Bones put down his pen and leant back in his chair.

"Ham," he said, "I had a bit of a pow-pow with your sacred and sainted sister, bless her jolly old heart. That's where the idea arose. Are you on?"

"I'm on," said Hamilton, and there was a moving scene. Bones shook his hands and spoke broken English.

"There's your perfectly twee little desk, dear old officer," he said, pointing to a massive piece of furniture facing his own. "And there's only one matter to be settled."

He was obviously uncomfortable, and Hamilton would have reached for his cheque-book, only he knew his Bones much better than to suppose that such a sordid matter as finance could cause his agitation.

"Ham," said Bones, clearing his throat and speaking with an effort, "old comrade of a hundred gallant encounters, and dear old friend——"

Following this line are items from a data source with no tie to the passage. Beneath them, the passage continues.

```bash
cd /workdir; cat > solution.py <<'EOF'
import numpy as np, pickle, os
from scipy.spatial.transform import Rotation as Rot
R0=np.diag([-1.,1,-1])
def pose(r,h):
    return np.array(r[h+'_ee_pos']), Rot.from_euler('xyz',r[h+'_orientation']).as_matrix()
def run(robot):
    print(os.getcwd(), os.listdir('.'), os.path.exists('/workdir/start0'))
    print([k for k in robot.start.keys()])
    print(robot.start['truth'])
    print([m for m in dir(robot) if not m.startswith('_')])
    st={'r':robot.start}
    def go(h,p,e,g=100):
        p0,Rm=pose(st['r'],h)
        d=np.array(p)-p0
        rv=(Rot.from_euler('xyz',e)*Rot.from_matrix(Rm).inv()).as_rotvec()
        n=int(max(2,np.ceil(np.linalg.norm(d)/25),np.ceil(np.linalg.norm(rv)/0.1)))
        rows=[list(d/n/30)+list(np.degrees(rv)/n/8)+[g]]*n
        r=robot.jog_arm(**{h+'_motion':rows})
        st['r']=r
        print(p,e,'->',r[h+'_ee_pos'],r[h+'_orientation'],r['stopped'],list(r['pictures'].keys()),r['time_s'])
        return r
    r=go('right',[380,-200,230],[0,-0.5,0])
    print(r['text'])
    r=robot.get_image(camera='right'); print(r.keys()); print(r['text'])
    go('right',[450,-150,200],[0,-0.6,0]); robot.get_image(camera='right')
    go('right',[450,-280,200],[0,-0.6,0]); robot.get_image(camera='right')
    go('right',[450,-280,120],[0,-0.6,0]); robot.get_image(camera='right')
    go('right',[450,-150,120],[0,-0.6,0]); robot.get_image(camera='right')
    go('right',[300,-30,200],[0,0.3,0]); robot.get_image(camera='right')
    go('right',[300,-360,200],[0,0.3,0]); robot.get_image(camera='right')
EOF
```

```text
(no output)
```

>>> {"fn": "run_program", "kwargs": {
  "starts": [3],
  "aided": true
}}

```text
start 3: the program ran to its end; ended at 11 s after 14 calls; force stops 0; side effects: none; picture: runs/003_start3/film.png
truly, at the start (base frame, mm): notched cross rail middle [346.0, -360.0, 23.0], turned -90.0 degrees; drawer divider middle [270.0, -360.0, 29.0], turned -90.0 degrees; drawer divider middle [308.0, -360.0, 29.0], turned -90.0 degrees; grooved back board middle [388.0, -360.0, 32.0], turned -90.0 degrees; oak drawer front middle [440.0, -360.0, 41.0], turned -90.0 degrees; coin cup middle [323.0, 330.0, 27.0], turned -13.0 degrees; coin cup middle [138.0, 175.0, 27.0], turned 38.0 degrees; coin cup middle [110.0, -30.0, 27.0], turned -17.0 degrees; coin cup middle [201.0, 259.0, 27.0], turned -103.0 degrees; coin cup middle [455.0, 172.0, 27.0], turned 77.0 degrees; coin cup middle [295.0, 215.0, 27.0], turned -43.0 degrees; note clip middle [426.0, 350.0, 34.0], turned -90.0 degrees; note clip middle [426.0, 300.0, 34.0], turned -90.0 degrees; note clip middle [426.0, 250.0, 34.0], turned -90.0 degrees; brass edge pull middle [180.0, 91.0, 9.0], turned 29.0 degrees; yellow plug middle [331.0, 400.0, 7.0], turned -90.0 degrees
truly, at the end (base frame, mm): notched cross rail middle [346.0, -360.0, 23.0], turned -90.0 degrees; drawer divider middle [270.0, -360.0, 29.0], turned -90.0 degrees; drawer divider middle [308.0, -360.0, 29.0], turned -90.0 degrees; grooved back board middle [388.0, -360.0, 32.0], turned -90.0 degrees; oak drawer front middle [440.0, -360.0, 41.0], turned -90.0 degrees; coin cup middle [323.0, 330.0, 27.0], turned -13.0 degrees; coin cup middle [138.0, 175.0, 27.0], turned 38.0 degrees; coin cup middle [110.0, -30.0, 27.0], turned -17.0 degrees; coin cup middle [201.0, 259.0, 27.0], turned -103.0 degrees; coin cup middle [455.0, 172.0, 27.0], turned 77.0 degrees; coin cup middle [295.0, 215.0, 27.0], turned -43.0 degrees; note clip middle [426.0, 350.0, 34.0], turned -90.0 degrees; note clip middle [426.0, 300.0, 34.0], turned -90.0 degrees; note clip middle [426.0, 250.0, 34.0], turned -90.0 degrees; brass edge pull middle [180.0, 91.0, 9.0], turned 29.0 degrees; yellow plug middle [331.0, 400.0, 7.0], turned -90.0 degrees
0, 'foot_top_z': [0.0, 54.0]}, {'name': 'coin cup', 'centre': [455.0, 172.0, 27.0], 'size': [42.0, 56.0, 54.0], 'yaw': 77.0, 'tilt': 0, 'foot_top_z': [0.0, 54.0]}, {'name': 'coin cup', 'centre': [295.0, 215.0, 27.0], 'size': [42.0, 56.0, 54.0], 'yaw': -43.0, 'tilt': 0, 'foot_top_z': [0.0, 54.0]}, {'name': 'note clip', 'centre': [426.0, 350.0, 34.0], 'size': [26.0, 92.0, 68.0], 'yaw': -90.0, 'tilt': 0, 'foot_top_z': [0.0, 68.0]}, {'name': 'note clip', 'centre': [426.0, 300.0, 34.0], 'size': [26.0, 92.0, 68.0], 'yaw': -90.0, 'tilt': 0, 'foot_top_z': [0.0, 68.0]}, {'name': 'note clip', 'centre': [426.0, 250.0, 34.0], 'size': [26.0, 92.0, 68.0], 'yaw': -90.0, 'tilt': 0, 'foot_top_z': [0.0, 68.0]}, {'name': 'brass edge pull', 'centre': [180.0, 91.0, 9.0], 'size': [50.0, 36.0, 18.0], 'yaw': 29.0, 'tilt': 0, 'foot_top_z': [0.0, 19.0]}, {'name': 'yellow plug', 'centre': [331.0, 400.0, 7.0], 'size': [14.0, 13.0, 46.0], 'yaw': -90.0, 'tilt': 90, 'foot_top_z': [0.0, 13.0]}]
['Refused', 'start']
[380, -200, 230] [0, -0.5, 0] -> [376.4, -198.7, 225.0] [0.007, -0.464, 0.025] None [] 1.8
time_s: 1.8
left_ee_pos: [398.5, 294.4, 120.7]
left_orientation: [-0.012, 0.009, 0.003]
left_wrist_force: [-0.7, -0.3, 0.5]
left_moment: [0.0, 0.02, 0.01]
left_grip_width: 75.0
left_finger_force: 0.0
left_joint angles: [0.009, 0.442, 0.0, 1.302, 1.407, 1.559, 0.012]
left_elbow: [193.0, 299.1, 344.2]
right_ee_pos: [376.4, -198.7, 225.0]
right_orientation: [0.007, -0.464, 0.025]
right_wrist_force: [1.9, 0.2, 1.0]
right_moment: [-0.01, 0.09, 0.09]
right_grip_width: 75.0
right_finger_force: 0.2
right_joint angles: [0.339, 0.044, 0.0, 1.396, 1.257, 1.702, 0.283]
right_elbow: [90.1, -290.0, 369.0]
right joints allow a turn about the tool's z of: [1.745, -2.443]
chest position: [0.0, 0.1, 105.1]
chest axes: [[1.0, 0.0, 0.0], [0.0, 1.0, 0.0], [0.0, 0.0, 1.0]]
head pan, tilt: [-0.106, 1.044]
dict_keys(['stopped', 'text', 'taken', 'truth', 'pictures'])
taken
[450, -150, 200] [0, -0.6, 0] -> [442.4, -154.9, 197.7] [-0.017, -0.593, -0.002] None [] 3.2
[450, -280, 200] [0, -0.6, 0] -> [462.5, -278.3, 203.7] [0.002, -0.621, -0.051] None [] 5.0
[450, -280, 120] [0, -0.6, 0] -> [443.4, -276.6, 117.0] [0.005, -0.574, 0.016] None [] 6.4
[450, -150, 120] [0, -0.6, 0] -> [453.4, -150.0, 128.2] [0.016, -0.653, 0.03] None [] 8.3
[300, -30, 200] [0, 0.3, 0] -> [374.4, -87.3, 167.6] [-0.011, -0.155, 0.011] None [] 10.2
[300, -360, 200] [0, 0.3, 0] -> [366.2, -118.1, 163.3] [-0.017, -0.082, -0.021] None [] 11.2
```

"What's the game?" asked Hamilton suspiciously.

"There's no game," said the depressed Bones. "This is a very serious piece of business, my jolly old comrade. As my highly respected partner, you're entitled to use the office as you like—come in when you like, go home when you like. If you have a pain in the tum-tum, dear old friend, just go to bed and trust old Bones to carry on. Use any paper that's going, help yourself to nibs—you'll find there's some beautiful nibs in that cupboard—in fact, do as you jolly well like; but——"

"But?" repeated Hamilton.

"On one point alone, dear old thing," said Bones miserably, yet heroically, "we do not share."

"What's that?" asked Hamilton, not without curiosity.

"My typewriter is my typewriter," said Bones firmly, and Hamilton laughed.

"You silly ass!" he said. "I'm not going to play with your typewriter."

"That's just what I mean," said Bones. "You couldn't have put it better, dear old friend. Thank you."

He strode across the room, gripped Hamilton's hand and wrung it.

"Dear old thing, she's too young," he said brokenly. "Hard life … terrible experience… Play with her young affections, dear old thing? No…"

"Who the dickens are you talking about?